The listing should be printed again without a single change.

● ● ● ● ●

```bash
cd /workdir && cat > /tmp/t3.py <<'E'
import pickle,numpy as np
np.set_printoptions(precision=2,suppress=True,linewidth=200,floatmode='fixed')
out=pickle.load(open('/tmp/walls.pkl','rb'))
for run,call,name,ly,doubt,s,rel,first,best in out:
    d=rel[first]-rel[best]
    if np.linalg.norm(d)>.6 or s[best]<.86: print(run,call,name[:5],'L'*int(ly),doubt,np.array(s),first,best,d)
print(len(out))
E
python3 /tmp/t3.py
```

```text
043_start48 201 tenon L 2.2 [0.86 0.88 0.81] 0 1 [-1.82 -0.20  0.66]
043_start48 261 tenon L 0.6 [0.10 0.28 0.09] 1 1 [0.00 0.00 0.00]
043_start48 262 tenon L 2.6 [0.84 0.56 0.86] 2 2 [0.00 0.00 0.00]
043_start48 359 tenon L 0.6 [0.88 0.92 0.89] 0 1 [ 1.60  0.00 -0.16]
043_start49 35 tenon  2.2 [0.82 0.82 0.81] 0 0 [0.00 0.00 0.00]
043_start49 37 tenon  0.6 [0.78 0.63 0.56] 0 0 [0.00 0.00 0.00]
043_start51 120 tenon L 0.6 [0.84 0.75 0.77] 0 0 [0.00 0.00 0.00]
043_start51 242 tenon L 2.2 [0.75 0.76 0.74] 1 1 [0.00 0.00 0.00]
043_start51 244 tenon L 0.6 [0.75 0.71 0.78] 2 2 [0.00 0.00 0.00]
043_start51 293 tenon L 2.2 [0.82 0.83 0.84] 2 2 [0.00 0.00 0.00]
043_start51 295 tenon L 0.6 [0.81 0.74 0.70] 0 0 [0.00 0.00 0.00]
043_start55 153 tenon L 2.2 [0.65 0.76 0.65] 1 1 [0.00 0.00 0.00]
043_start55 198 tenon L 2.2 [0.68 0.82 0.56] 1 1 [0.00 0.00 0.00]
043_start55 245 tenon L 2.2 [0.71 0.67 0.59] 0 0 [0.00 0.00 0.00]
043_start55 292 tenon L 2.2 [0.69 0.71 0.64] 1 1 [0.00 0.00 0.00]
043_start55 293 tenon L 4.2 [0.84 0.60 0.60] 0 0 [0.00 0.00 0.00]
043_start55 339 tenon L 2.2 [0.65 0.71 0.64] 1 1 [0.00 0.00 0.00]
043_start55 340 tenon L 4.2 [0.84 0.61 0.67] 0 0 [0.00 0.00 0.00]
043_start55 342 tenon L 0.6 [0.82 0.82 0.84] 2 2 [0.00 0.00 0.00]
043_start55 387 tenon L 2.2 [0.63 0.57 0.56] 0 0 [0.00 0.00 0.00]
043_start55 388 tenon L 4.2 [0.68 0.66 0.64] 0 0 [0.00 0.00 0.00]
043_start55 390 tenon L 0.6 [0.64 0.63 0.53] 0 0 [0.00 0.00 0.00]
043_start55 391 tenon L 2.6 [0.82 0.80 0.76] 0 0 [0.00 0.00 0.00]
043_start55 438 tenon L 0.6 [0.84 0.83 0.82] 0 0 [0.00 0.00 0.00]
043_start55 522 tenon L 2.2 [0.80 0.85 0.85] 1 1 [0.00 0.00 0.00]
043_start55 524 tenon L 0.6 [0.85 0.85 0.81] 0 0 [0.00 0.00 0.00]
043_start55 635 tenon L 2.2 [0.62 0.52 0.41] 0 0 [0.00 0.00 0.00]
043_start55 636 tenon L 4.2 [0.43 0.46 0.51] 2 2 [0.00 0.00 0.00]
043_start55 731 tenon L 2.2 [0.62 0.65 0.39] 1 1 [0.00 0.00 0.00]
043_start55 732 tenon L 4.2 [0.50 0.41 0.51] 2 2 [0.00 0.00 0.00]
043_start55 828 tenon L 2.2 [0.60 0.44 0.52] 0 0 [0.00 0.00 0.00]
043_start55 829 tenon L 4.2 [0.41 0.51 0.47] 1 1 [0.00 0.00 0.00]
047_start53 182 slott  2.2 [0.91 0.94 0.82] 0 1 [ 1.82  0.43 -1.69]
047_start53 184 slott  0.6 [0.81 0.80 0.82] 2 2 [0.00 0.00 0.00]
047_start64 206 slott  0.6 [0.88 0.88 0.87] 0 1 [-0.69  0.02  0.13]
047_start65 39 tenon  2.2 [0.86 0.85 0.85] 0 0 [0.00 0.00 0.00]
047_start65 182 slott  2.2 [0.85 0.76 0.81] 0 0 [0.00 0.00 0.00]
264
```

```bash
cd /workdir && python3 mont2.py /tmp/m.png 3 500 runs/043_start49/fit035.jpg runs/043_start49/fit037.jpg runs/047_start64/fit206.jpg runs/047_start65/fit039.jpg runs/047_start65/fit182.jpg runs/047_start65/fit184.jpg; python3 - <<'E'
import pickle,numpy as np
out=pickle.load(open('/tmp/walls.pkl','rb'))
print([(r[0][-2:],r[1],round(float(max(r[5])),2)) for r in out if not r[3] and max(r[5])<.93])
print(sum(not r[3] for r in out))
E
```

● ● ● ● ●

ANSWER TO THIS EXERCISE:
```bash
cd /workdir && cat > /tmp/t3.py <<'E'
import pickle,numpy as np
np.set_printoptions(precision=2,suppress=True,linewidth=200,floatmode='fixed')
out=pickle.load(open('/tmp/walls.pkl','rb'))
for run,call,name,ly,doubt,s,rel,first,best in out:
    d=rel[first]-rel[best]
    if np.linalg.norm(d)>.6 or s[best]<.86: print(run,call,name[:5],'L'*int(ly),doubt,np.array(s),first,best,d)
print(len(out))
E
python3 /tmp/t3.py
```

```text
043_start48 201 tenon L 2.2 [0.86 0.88 0.81] 0 1 [-1.82 -0.20  0.66]
043_start48 261 tenon L 0.6 [0.10 0.28 0.09] 1 1 [0.00 0.00 0.00]
043_start48 262 tenon L 2.6 [0.84 0.56 0.86] 2 2 [0.00 0.00 0.00]
043_start48 359 tenon L 0.6 [0.88 0.92 0.89] 0 1 [ 1.60  0.00 -0.16]
043_start49 35 tenon  2.2 [0.82 0.82 0.81] 0 0 [0.00 0.00 0.00]
043_start49 37 tenon  0.6 [0.78 0.63 0.56] 0 0 [0.00 0.00 0.00]
043_start51 120 tenon L 0.6 [0.84 0.75 0.77] 0 0 [0.00 0.00 0.00]
043_start51 242 tenon L 2.2 [0.75 0.76 0.74] 1 1 [0.00 0.00 0.00]
043_start51 244 tenon L 0.6 [0.75 0.71 0.78] 2 2 [0.00 0.00 0.00]
043_start51 293 tenon L 2.2 [0.82 0.83 0.84] 2 2 [0.00 0.00 0.00]
043_start51 295 tenon L 0.6 [0.81 0.74 0.70] 0 0 [0.00 0.00 0.00]
043_start55 153 tenon L 2.2 [0.65 0.76 0.65] 1 1 [0.00 0.00 0.00]
043_start55 198 tenon L 2.2 [0.68 0.82 0.56] 1 1 [0.00 0.00 0.00]
043_start55 245 tenon L 2.2 [0.71 0.67 0.59] 0 0 [0.00 0.00 0.00]
043_start55 292 tenon L 2.2 [0.69 0.71 0.64] 1 1 [0.00 0.00 0.00]
043_start55 293 tenon L 4.2 [0.84 0.60 0.60] 0 0 [0.00 0.00 0.00]
043_start55 339 tenon L 2.2 [0.65 0.71 0.64] 1 1 [0.00 0.00 0.00]
043_start55 340 tenon L 4.2 [0.84 0.61 0.67] 0 0 [0.00 0.00 0.00]
043_start55 342 tenon L 0.6 [0.82 0.82 0.84] 2 2 [0.00 0.00 0.00]
043_start55 387 tenon L 2.2 [0.63 0.57 0.56] 0 0 [0.00 0.00 0.00]
043_start55 388 tenon L 4.2 [0.68 0.66 0.64] 0 0 [0.00 0.00 0.00]
043_start55 390 tenon L 0.6 [0.64 0.63 0.53] 0 0 [0.00 0.00 0.00]
043_start55 391 tenon L 2.6 [0.82 0.80 0.76] 0 0 [0.00 0.00 0.00]
043_start55 438 tenon L 0.6 [0.84 0.83 0.82] 0 0 [0.00 0.00 0.00]
043_start55 522 tenon L 2.2 [0.80 0.85 0.85] 1 1 [0.00 0.00 0.00]
043_start55 524 tenon L 0.6 [0.85 0.85 0.81] 0 0 [0.00 0.00 0.00]
043_start55 635 tenon L 2.2 [0.62 0.52 0.41] 0 0 [0.00 0.00 0.00]
043_start55 636 tenon L 4.2 [0.43 0.46 0.51] 2 2 [0.00 0.00 0.00]
043_start55 731 tenon L 2.2 [0.62 0.65 0.39] 1 1 [0.00 0.00 0.00]
043_start55 732 tenon L 4.2 [0.50 0.41 0.51] 2 2 [0.00 0.00 0.00]
043_start55 828 tenon L 2.2 [0.60 0.44 0.52] 0 0 [0.00 0.00 0.00]
043_start55 829 tenon L 4.2 [0.41 0.51 0.47] 1 1 [0.00 0.00 0.00]
047_start53 182 slott  2.2 [0.91 0.94 0.82] 0 1 [ 1.82  0.43 -1.69]
047_start53 184 slott  0.6 [0.81 0.80 0.82] 2 2 [0.00 0.00 0.00]
047_start64 206 slott  0.6 [0.88 0.88 0.87] 0 1 [-0.69  0.02  0.13]
047_start65 39 tenon  2.2 [0.86 0.85 0.85] 0 0 [0.00 0.00 0.00]
047_start65 182 slott  2.2 [0.85 0.76 0.81] 0 0 [0.00 0.00 0.00]
264
```

```bash
cd /workdir && python3 mont2.py /tmp/m.png 3 500 runs/043_start49/fit035.jpg runs/043_start49/fit037.jpg runs/047_start64/fit206.jpg runs/047_start65/fit039.jpg runs/047_start65/fit182.jpg runs/047_start65/fit184.jpg; python3 - <<'E'
import pickle,numpy as np
out=pickle.load(open('/tmp/walls.pkl','rb'))
print([(r[0][-2:],r[1],round(float(max(r[5])),2)) for r in out if not r[3] and max(r[5])<.93])
print(sum(not r[3] for r in out))
E
```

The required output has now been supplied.